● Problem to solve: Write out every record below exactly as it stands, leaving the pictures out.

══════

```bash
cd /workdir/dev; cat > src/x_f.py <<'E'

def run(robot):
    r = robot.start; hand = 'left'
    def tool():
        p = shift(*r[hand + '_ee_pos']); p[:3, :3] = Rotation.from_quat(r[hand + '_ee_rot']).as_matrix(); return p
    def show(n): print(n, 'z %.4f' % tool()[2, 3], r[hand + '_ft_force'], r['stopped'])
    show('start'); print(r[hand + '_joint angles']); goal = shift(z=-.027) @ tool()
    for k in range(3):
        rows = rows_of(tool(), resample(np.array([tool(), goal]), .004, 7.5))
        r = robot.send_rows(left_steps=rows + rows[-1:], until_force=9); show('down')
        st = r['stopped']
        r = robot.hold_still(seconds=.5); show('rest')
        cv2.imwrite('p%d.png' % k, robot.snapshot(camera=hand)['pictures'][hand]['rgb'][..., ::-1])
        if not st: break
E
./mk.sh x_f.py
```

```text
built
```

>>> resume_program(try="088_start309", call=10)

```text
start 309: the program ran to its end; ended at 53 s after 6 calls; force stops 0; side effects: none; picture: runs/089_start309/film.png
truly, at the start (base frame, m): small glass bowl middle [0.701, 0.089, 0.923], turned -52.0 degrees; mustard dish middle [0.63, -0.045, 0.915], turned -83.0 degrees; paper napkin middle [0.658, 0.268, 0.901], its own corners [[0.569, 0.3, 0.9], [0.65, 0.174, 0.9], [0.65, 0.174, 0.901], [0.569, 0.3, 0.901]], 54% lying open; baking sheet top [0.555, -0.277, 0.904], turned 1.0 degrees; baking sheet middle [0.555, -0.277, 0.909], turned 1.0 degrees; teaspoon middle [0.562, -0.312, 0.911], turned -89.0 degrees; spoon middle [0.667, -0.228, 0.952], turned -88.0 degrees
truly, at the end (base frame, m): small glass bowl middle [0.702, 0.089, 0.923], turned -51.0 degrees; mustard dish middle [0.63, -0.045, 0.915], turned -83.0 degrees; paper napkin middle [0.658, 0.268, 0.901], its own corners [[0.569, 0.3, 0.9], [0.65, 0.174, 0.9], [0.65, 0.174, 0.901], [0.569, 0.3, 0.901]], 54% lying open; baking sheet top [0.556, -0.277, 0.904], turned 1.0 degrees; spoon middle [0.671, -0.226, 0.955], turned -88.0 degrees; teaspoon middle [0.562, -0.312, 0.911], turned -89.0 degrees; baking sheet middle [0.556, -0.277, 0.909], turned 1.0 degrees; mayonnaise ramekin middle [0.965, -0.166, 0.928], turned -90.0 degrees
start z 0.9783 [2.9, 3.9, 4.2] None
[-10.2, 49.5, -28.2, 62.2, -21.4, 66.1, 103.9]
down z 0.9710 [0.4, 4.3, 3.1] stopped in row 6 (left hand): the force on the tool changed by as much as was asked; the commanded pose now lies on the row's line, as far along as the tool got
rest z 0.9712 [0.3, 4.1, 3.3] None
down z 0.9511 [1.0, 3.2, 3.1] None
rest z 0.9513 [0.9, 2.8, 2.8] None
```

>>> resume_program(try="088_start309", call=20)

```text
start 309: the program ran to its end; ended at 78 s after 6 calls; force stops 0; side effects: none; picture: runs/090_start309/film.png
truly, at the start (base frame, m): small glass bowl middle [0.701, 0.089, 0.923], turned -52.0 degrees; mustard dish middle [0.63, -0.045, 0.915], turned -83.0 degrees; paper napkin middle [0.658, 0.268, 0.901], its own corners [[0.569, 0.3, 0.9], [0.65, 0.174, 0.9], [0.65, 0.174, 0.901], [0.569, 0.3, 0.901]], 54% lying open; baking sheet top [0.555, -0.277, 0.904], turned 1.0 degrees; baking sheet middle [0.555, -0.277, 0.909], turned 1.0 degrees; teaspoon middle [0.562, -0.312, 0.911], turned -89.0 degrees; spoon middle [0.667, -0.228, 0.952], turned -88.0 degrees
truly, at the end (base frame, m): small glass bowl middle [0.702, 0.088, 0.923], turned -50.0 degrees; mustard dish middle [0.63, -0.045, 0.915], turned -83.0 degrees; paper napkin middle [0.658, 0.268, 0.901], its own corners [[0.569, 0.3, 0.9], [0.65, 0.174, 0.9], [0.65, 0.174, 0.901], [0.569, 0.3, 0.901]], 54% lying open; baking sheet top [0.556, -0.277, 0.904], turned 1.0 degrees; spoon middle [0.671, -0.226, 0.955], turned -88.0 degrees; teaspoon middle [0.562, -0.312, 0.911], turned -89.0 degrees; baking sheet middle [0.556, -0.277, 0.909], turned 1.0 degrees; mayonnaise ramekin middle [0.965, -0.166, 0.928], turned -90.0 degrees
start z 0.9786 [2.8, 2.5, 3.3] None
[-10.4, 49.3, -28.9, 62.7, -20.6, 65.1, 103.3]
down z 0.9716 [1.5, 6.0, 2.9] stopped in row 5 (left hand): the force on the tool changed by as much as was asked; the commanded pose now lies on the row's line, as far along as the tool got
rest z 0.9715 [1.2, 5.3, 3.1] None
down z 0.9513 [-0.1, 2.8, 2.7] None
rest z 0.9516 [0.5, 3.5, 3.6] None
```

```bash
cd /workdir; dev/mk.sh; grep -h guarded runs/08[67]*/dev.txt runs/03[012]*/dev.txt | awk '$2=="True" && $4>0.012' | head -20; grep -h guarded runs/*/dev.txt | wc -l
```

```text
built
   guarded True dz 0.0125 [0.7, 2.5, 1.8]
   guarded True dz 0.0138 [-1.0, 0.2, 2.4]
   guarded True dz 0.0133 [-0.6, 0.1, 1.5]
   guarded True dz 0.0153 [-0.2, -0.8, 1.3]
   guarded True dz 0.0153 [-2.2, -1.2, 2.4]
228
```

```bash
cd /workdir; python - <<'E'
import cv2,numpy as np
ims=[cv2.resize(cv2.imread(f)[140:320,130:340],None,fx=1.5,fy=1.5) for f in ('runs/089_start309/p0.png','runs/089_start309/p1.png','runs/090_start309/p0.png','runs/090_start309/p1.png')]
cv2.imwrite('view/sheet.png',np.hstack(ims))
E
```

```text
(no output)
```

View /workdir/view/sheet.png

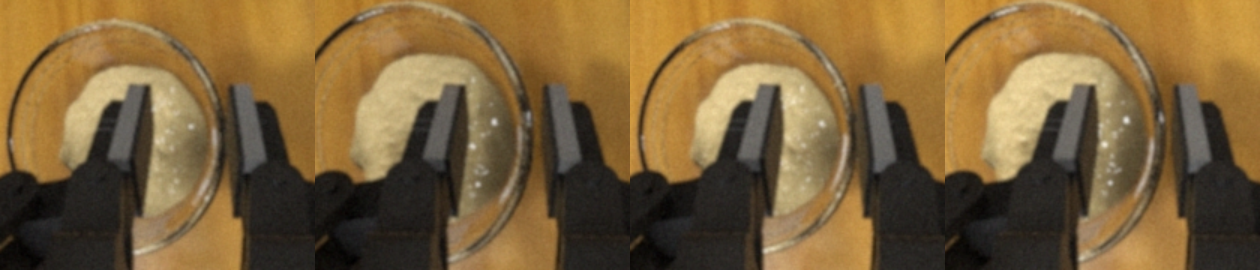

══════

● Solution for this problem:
```bash
cd /workdir/dev; cat > src/x_f.py <<'E'

def run(robot):
    r = robot.start; hand = 'left'
    def tool():
        p = shift(*r[hand + '_ee_pos']); p[:3, :3] = Rotation.from_quat(r[hand + '_ee_rot']).as_matrix(); return p
    def show(n): print(n, 'z %.4f' % tool()[2, 3], r[hand + '_ft_force'], r['stopped'])
    show('start'); print(r[hand + '_joint angles']); goal = shift(z=-.027) @ tool()
    for k in range(3):
        rows = rows_of(tool(), resample(np.array([tool(), goal]), .004, 7.5))
        r = robot.send_rows(left_steps=rows + rows[-1:], until_force=9); show('down')
        st = r['stopped']
        r = robot.hold_still(seconds=.5); show('rest')
        cv2.imwrite('p%d.png' % k, robot.snapshot(camera=hand)['pictures'][hand]['rgb'][..., ::-1])
        if not st: break
E
./mk.sh x_f.py
```

```text
built
```

>>> resume_program(try="088_start309", call=10)

```text
start 309: the program ran to its end; ended at 53 s after 6 calls; force stops 0; side effects: none; picture: runs/089_start309/film.png
truly, at the start (base frame, m): small glass bowl middle [0.701, 0.089, 0.923], turned -52.0 degrees; mustard dish middle [0.63, -0.045, 0.915], turned -83.0 degrees; paper napkin middle [0.658, 0.268, 0.901], its own corners [[0.569, 0.3, 0.9], [0.65, 0.174, 0.9], [0.65, 0.174, 0.901], [0.569, 0.3, 0.901]], 54% lying open; baking sheet top [0.555, -0.277, 0.904], turned 1.0 degrees; baking sheet middle [0.555, -0.277, 0.909], turned 1.0 degrees; teaspoon middle [0.562, -0.312, 0.911], turned -89.0 degrees; spoon middle [0.667, -0.228, 0.952], turned -88.0 degrees
truly, at the end (base frame, m): small glass bowl middle [0.702, 0.089, 0.923], turned -51.0 degrees; mustard dish middle [0.63, -0.045, 0.915], turned -83.0 degrees; paper napkin middle [0.658, 0.268, 0.901], its own corners [[0.569, 0.3, 0.9], [0.65, 0.174, 0.9], [0.65, 0.174, 0.901], [0.569, 0.3, 0.901]], 54% lying open; baking sheet top [0.556, -0.277, 0.904], turned 1.0 degrees; spoon middle [0.671, -0.226, 0.955], turned -88.0 degrees; teaspoon middle [0.562, -0.312, 0.911], turned -89.0 degrees; baking sheet middle [0.556, -0.277, 0.909], turned 1.0 degrees; mayonnaise ramekin middle [0.965, -0.166, 0.928], turned -90.0 degrees
start z 0.9783 [2.9, 3.9, 4.2] None
[-10.2, 49.5, -28.2, 62.2, -21.4, 66.1, 103.9]
down z 0.9710 [0.4, 4.3, 3.1] stopped in row 6 (left hand): the force on the tool changed by as much as was asked; the commanded pose now lies on the row's line, as far along as the tool got
rest z 0.9712 [0.3, 4.1, 3.3] None
down z 0.9511 [1.0, 3.2, 3.1] None
rest z 0.9513 [0.9, 2.8, 2.8] None
```

>>> resume_program(try="088_start309", call=20)

```text
start 309: the program ran to its end; ended at 78 s after 6 calls; force stops 0; side effects: none; picture: runs/090_start309/film.png
truly, at the start (base frame, m): small glass bowl middle [0.701, 0.089, 0.923], turned -52.0 degrees; mustard dish middle [0.63, -0.045, 0.915], turned -83.0 degrees; paper napkin middle [0.658, 0.268, 0.901], its own corners [[0.569, 0.3, 0.9], [0.65, 0.174, 0.9], [0.65, 0.174, 0.901], [0.569, 0.3, 0.901]], 54% lying open; baking sheet top [0.555, -0.277, 0.904], turned 1.0 degrees; baking sheet middle [0.555, -0.277, 0.909], turned 1.0 degrees; teaspoon middle [0.562, -0.312, 0.911], turned -89.0 degrees; spoon middle [0.667, -0.228, 0.952], turned -88.0 degrees
truly, at the end (base frame, m): small glass bowl middle [0.702, 0.088, 0.923], turned -50.0 degrees; mustard dish middle [0.63, -0.045, 0.915], turned -83.0 degrees; paper napkin middle [0.658, 0.268, 0.901], its own corners [[0.569, 0.3, 0.9], [0.65, 0.174, 0.9], [0.65, 0.174, 0.901], [0.569, 0.3, 0.901]], 54% lying open; baking sheet top [0.556, -0.277, 0.904], turned 1.0 degrees; spoon middle [0.671, -0.226, 0.955], turned -88.0 degrees; teaspoon middle [0.562, -0.312, 0.911], turned -89.0 degrees; baking sheet middle [0.556, -0.277, 0.909], turned 1.0 degrees; mayonnaise ramekin middle [0.965, -0.166, 0.928], turned -90.0 degrees
start z 0.9786 [2.8, 2.5, 3.3] None
[-10.4, 49.3, -28.9, 62.7, -20.6, 65.1, 103.3]
down z 0.9716 [1.5, 6.0, 2.9] stopped in row 5 (left hand): the force on the tool changed by as much as was asked; the commanded pose now lies on the row's line, as far along as the tool got
rest z 0.9715 [1.2, 5.3, 3.1] None
down z 0.9513 [-0.1, 2.8, 2.7] None
rest z 0.9516 [0.5, 3.5, 3.6] None
```

```bash
cd /workdir; dev/mk.sh; grep -h guarded runs/08[67]*/dev.txt runs/03[012]*/dev.txt | awk '$2=="True" && $4>0.012' | head -20; grep -h guarded runs/*/dev.txt | wc -l
```

```text
built
   guarded True dz 0.0125 [0.7, 2.5, 1.8]
   guarded True dz 0.0138 [-1.0, 0.2, 2.4]
   guarded True dz 0.0133 [-0.6, 0.1, 1.5]
   guarded True dz 0.0153 [-0.2, -0.8, 1.3]
   guarded True dz 0.0153 [-2.2, -1.2, 2.4]
228
```

```bash
cd /workdir; python - <<'E'
import cv2,numpy as np
ims=[cv2.resize(cv2.imread(f)[140:320,130:340],None,fx=1.5,fy=1.5) for f in ('runs/089_start309/p0.png','runs/089_start309/p1.png','runs/090_start309/p0.png','runs/090_start309/p1.png')]
cv2.imwrite('view/sheet.png',np.hstack(ims))
E
```

```text
(no output)
```

View /workdir/view/sheet.png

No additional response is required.